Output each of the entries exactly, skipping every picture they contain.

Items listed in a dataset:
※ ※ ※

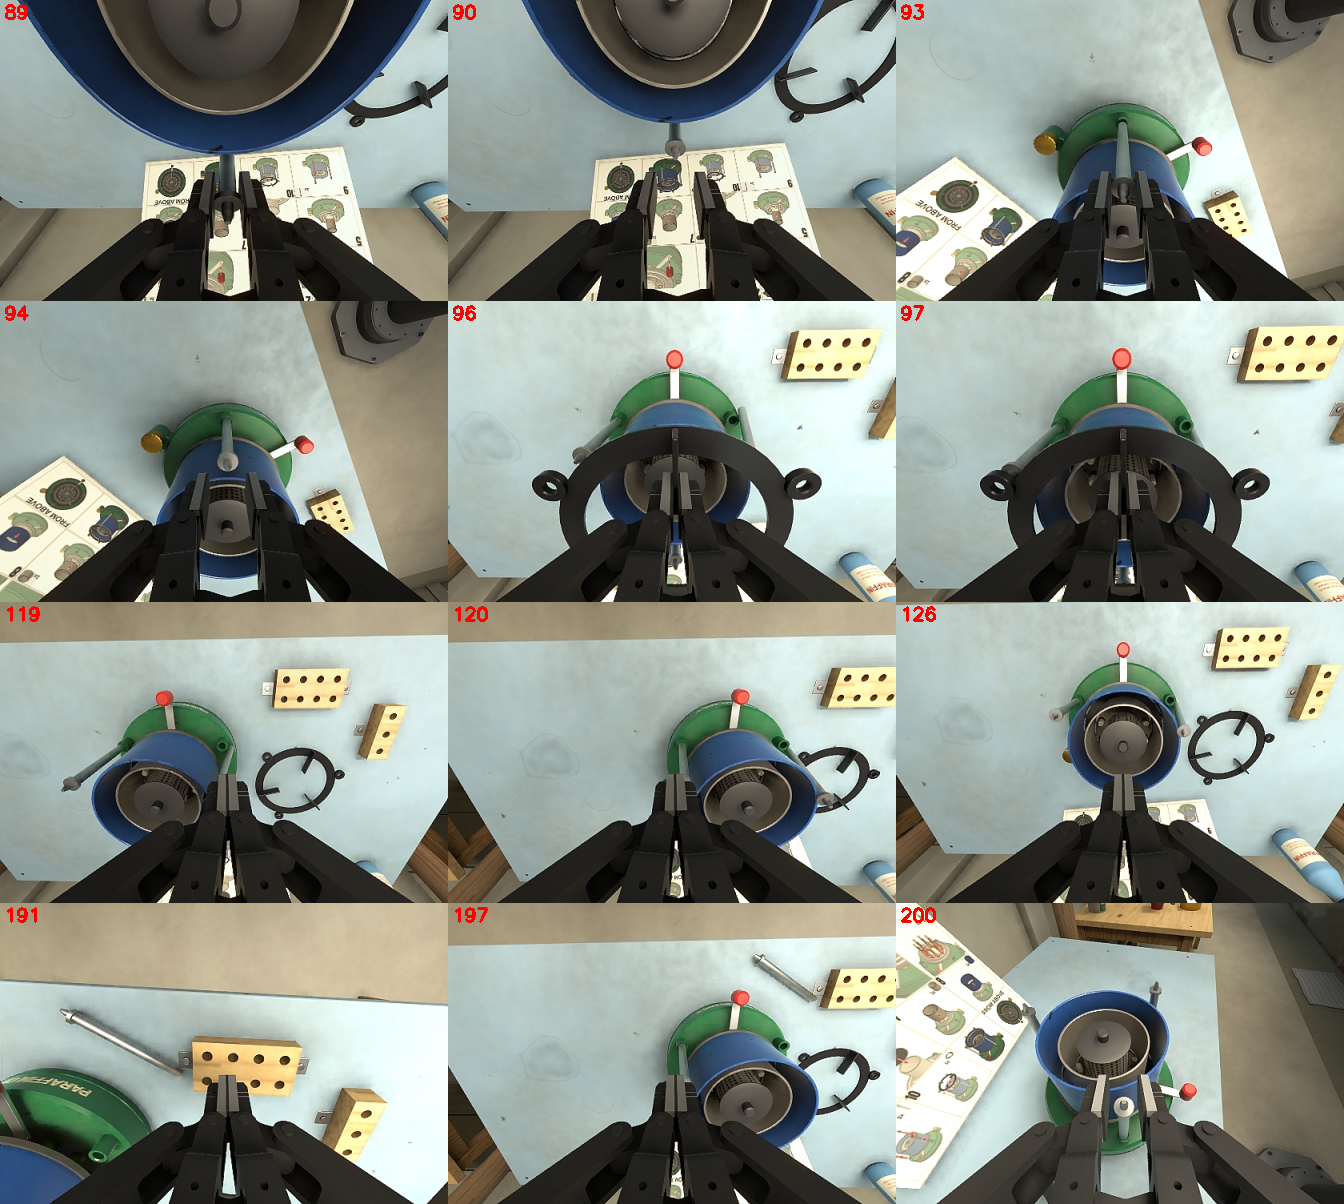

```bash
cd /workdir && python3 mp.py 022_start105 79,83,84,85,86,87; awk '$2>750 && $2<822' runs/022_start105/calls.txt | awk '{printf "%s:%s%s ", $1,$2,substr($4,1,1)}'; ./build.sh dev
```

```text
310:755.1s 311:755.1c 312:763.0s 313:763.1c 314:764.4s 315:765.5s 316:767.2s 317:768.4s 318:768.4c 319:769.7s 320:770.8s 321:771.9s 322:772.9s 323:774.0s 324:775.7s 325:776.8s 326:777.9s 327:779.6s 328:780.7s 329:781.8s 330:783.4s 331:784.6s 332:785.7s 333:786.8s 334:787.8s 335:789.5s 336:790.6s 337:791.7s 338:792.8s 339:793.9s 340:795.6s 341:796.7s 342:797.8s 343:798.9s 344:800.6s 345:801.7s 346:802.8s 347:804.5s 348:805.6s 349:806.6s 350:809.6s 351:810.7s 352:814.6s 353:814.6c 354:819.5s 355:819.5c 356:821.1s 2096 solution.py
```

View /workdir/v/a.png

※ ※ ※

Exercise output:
```bash
cd /workdir && python3 mp.py 022_start105 79,83,84,85,86,87; awk '$2>750 && $2<822' runs/022_start105/calls.txt | awk '{printf "%s:%s%s ", $1,$2,substr($4,1,1)}'; ./build.sh dev
```

```text
310:755.1s 311:755.1c 312:763.0s 313:763.1c 314:764.4s 315:765.5s 316:767.2s 317:768.4s 318:768.4c 319:769.7s 320:770.8s 321:771.9s 322:772.9s 323:774.0s 324:775.7s 325:776.8s 326:777.9s 327:779.6s 328:780.7s 329:781.8s 330:783.4s 331:784.6s 332:785.7s 333:786.8s 334:787.8s 335:789.5s 336:790.6s 337:791.7s 338:792.8s 339:793.9s 340:795.6s 341:796.7s 342:797.8s 343:798.9s 344:800.6s 345:801.7s 346:802.8s 347:804.5s 348:805.6s 349:806.6s 350:809.6s 351:810.7s 352:814.6s 353:814.6c 354:819.5s 355:819.5c 356:821.1s 2096 solution.py
```

View /workdir/v/a.png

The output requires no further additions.